Pogoda na Zakhyntos, czyli kiedy warto odwiedzić wyspę?

Zimą, od grudnia do marca, na Zakhyntos jest średnio około 14°C. To znacznie cieplej niż w Polsce, ale musicie się liczyć z tym, że przez połowę miesiąca będzie padał tam deszcz. Innymi słowy zimą na Zakhyntos nie ma sensu lecieć.

W kwietniu, maju i listopadzie temperatura jest już wyższa – około 19°C. Wciąż jednak zdarzają się ulewne lub zachmurzone dni.
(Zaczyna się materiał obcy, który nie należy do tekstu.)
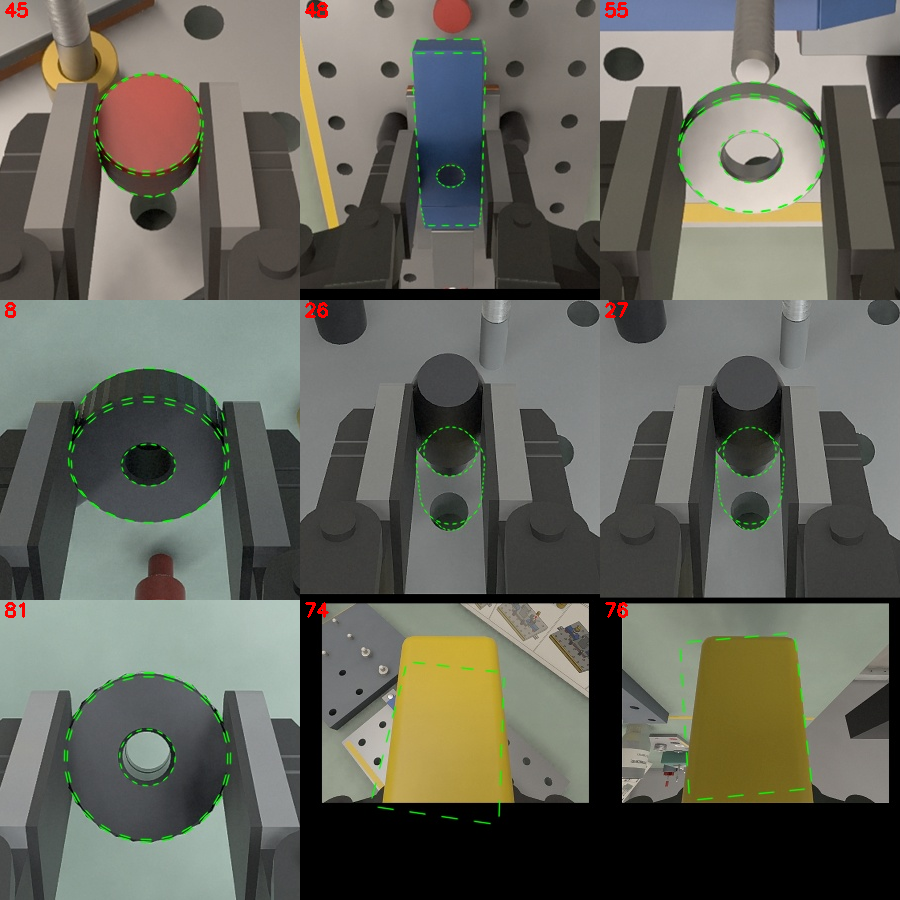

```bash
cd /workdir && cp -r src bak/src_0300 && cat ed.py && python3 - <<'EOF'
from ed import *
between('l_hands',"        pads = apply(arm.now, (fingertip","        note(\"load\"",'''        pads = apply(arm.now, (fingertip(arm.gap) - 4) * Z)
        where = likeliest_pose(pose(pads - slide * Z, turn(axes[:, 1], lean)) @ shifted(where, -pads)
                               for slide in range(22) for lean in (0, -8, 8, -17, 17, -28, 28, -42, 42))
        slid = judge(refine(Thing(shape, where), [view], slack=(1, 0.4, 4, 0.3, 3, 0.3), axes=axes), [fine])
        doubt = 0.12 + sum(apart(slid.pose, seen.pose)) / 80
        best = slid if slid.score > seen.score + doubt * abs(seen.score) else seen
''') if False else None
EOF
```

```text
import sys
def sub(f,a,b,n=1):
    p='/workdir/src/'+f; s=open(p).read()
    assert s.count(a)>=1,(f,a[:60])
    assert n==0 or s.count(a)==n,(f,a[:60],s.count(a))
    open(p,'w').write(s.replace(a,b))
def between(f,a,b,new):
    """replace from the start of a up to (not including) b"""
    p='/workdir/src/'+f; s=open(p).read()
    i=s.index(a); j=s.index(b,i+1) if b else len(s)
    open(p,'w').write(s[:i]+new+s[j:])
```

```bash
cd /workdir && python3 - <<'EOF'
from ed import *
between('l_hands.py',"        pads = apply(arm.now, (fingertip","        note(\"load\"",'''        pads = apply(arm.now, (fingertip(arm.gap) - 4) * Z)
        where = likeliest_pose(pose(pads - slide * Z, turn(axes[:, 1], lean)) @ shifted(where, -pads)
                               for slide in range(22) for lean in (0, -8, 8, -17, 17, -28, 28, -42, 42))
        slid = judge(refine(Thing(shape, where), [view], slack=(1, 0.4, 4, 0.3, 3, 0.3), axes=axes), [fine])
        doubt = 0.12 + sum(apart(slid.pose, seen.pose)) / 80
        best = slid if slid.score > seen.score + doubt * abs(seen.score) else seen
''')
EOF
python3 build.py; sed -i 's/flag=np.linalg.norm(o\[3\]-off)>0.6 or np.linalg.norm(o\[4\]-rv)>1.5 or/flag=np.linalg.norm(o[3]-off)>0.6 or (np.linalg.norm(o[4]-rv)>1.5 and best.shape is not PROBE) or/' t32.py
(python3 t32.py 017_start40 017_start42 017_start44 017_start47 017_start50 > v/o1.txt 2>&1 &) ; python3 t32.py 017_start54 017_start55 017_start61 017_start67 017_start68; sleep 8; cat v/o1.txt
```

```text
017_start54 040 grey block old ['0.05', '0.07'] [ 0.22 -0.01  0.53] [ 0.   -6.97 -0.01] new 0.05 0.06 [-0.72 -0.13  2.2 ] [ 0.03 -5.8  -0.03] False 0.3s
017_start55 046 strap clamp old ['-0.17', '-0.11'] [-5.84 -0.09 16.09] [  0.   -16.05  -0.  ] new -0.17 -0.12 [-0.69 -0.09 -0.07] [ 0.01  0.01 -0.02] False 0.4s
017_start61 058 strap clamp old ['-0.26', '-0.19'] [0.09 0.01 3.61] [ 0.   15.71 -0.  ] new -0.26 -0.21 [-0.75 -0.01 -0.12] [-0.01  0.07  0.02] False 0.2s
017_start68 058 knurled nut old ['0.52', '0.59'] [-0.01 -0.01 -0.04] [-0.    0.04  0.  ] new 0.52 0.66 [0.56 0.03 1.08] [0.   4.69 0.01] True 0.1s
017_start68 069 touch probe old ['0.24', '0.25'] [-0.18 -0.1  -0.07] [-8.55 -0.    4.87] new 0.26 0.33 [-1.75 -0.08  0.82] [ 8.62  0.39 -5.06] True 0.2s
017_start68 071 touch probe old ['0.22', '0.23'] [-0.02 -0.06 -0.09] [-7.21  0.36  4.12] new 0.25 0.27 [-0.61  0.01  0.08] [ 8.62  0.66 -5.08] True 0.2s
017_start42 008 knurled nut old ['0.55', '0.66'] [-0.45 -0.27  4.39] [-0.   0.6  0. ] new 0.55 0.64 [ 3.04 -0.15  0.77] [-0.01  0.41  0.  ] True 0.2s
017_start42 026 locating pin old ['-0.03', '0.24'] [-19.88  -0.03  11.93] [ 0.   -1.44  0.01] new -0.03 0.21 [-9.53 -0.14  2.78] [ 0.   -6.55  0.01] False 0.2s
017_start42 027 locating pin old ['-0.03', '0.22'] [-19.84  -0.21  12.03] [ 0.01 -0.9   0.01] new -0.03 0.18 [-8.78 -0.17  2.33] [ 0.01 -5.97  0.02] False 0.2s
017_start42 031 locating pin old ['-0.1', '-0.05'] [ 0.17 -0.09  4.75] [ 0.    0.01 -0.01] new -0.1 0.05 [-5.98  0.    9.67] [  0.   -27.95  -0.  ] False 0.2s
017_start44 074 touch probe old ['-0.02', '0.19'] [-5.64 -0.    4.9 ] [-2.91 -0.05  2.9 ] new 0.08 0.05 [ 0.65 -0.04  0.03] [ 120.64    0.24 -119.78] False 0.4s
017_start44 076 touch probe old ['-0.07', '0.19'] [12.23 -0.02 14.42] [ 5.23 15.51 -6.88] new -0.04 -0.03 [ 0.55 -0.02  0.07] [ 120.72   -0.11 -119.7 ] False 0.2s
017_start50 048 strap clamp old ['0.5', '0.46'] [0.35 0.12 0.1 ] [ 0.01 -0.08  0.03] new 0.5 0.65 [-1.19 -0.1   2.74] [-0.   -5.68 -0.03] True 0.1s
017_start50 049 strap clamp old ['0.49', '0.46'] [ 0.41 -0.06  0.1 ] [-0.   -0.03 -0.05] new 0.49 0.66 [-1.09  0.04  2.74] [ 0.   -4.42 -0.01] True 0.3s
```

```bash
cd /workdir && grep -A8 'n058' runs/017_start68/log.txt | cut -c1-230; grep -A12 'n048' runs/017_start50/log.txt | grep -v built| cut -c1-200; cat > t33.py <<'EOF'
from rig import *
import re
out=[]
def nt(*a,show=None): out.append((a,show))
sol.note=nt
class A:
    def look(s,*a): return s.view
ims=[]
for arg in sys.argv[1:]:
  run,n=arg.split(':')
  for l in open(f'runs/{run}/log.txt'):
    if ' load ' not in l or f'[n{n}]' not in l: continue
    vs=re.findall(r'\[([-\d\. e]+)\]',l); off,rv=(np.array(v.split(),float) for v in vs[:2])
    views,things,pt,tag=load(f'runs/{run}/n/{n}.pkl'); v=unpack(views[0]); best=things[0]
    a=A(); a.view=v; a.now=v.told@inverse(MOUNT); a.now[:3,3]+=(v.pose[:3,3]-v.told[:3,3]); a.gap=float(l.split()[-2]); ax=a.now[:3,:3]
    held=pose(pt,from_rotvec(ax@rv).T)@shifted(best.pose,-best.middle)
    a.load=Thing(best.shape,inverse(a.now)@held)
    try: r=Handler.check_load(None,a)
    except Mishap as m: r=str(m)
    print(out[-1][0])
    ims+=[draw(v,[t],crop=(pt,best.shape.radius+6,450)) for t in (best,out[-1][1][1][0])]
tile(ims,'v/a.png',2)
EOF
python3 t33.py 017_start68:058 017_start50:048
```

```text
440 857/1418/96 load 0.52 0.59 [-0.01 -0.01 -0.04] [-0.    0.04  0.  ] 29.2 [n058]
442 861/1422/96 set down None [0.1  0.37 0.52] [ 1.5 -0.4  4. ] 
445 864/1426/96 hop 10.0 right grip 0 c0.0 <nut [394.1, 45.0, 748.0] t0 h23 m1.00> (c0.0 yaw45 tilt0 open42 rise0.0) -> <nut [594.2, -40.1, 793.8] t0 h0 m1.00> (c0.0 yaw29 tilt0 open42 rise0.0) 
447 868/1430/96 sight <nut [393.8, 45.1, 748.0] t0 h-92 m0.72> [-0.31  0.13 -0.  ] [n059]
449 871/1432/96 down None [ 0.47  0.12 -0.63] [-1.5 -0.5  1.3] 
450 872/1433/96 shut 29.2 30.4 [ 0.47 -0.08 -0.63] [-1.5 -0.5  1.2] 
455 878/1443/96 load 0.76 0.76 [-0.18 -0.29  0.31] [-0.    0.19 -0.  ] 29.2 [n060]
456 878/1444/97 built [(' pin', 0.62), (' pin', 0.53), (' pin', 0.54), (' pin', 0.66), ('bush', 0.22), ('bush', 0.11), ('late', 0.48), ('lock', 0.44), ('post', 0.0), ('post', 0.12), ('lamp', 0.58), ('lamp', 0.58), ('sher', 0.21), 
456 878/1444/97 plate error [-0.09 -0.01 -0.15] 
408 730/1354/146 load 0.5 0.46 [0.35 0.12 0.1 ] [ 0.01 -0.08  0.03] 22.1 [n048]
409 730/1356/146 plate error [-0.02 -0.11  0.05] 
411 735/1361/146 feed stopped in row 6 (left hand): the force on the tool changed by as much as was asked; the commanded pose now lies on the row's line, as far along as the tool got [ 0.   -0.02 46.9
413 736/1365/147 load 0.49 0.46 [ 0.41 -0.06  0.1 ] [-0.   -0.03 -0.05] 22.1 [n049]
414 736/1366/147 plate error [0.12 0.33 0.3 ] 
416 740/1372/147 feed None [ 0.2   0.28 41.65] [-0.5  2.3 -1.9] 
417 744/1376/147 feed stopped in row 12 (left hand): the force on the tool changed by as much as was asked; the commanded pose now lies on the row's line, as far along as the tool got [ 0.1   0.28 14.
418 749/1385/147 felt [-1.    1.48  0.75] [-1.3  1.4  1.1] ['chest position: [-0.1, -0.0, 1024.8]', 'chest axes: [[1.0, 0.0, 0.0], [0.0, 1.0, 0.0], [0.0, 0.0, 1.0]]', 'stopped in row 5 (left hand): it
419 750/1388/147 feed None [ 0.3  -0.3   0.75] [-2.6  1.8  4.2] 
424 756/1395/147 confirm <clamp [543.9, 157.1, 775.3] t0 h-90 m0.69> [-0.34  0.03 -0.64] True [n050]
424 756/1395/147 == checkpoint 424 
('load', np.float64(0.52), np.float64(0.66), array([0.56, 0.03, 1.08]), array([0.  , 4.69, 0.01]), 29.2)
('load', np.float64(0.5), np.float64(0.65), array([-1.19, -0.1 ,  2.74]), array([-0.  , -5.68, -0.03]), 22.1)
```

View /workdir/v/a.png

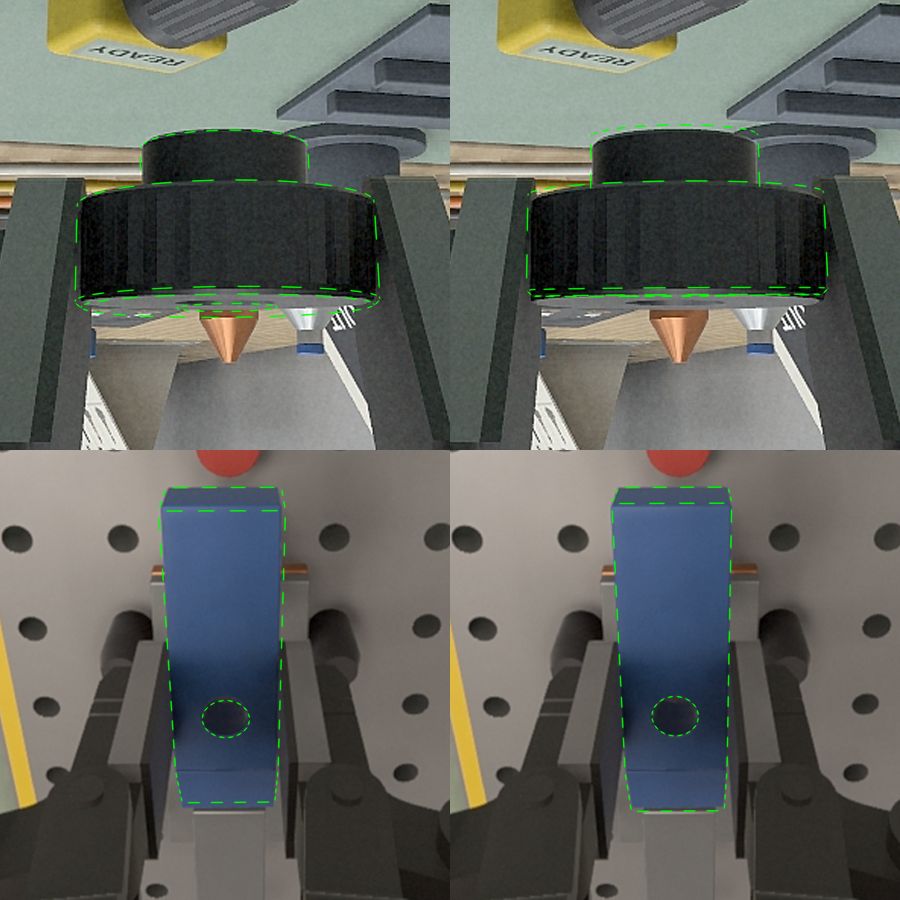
Nie popływacie także w morzu, chyba, że 20°C Wam odpowiada. Dwa stopnie cieplej jest w październiku.

Gorący sezon na Zante trwa od czerwca do połowy września. Wtedy to temperatury powietrza sięgają 30°C, a wody nawet 26°C. Deszcze są wówczas praktycznie niespotykane – macie więc gwarancję najpiękniejszej pogody.

Nie zapomnijcie zakładać kapeluszy i chronić ramiona – ze słońcem na Zante nie ma żartów

Najbardziej optymalnym terminem na wakacje wydaje się pierwsza połowa września, dlatego, że nadal jest na wyspie bardzo ciepło, ale w wielu miejscach sezon turystyczny jest zakończony i możecie liczyć np. na bezpłatne leżaki na plaży. 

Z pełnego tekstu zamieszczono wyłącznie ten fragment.